Superbe tome 2, superbe fin de diptyque que cet hymne à l’Amour. Tout est très cru dans cette bande dessinée ; que ce soit les images d’archive des chaînes pro-américaines, celles de l’axe du mal ou les scènes d’amour entre le Khazar et la beurette téléguidée par son frère et une foi naïve.
On assiste à de nombreuses scènes pornographiques. Yslaire veut choquer. Et il réussit : pénétrations, fellations... Les tableaux sont sauvages ! Mais en prenant du recul, on observe qu’on est finalement plus outré de voir ces étreintes dessinées que les images réelles qui sont bien entendu largement plus insoutenables : celle d’une guerre d’intérêts menée par des chefs d’état sans scrupules.
L’artiste fait naturellement référence à John Lennon en utilisant les paroles de la superbe chanson "Imagine" ; paroles qui viennent logiquement illustrer le message qu’il veut transmettre avec les moyens qu’il a (la BD) : Make love, not war.

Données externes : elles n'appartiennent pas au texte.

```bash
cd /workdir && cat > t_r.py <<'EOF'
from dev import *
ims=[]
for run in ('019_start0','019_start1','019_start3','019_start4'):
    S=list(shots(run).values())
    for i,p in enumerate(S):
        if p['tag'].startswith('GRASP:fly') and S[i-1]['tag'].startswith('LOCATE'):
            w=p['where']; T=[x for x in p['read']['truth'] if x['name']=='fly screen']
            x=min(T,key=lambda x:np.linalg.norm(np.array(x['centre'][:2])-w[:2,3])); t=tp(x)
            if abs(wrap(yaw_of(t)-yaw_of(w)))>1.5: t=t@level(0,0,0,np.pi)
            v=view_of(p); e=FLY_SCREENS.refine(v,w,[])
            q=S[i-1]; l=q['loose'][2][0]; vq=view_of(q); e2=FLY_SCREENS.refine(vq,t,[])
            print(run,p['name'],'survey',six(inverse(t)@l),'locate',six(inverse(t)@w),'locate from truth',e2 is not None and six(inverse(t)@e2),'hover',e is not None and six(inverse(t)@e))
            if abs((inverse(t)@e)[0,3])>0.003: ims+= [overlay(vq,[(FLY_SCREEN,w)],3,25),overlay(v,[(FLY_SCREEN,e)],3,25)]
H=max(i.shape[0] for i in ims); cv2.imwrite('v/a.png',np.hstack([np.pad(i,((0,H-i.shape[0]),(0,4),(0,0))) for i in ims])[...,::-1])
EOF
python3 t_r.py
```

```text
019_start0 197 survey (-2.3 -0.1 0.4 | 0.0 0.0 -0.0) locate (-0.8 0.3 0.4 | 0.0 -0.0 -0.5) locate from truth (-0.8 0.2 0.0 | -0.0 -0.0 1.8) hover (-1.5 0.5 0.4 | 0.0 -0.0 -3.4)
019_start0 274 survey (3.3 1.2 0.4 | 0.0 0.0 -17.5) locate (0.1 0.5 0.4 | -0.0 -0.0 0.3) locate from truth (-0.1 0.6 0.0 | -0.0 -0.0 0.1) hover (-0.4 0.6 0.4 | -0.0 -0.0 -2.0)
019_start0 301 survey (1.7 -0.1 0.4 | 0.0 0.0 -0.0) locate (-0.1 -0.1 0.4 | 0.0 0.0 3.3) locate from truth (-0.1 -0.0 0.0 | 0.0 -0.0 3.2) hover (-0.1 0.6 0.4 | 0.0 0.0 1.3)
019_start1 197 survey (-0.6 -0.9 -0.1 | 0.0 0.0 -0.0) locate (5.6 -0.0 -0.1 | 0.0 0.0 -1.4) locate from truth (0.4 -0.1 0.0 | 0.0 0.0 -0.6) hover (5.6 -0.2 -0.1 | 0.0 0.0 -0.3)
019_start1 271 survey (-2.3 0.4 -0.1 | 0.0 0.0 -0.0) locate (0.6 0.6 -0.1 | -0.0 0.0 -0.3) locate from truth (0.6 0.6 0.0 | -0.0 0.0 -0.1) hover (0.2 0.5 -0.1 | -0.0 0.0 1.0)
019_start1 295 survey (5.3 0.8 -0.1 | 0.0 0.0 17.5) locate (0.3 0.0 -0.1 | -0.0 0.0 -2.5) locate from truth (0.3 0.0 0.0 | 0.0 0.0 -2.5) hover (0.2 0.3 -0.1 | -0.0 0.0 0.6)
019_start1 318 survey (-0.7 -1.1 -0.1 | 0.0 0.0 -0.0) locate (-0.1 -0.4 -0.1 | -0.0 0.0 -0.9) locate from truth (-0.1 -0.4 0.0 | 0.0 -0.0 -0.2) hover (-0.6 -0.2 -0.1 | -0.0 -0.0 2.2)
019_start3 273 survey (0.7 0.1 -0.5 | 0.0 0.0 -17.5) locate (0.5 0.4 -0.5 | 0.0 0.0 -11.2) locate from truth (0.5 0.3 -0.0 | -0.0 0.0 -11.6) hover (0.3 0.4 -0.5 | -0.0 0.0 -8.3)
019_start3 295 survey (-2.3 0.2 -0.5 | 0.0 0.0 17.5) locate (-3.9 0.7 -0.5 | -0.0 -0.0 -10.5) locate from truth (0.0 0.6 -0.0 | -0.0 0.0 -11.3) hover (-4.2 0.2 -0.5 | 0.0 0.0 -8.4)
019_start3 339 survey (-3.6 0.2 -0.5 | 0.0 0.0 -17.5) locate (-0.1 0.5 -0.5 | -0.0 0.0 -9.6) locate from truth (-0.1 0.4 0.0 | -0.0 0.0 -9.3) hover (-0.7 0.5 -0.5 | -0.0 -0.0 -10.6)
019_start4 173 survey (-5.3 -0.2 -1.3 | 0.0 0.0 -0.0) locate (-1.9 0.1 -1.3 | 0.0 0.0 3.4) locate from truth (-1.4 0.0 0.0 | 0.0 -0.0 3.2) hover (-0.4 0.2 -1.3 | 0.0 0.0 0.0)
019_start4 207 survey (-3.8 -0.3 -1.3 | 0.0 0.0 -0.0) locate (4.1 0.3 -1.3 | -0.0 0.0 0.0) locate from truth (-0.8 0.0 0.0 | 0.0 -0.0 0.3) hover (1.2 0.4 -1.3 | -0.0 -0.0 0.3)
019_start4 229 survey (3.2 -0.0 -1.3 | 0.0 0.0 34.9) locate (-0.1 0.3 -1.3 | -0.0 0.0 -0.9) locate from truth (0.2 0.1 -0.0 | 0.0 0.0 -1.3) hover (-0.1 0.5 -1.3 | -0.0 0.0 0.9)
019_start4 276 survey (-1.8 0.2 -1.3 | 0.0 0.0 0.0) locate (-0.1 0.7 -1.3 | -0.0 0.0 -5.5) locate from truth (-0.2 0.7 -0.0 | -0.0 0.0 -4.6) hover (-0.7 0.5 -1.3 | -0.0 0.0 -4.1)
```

On ressort bouleversé de cette lecture. On est secoué tout du long, mais l’issue est si belle (si utopique ?) qu’on en oublie les a-priori sur la manière originale à laquelle Yslaire a eu recours pour nous y conduire. Et on ressort de cette expérience avec non seulement envie de le remercier pour son initiative, mais également avec ce désir d’un monde meilleur qui serait tellement possible si chacun regardait sincèrement ce qui est le plus important dans la vie.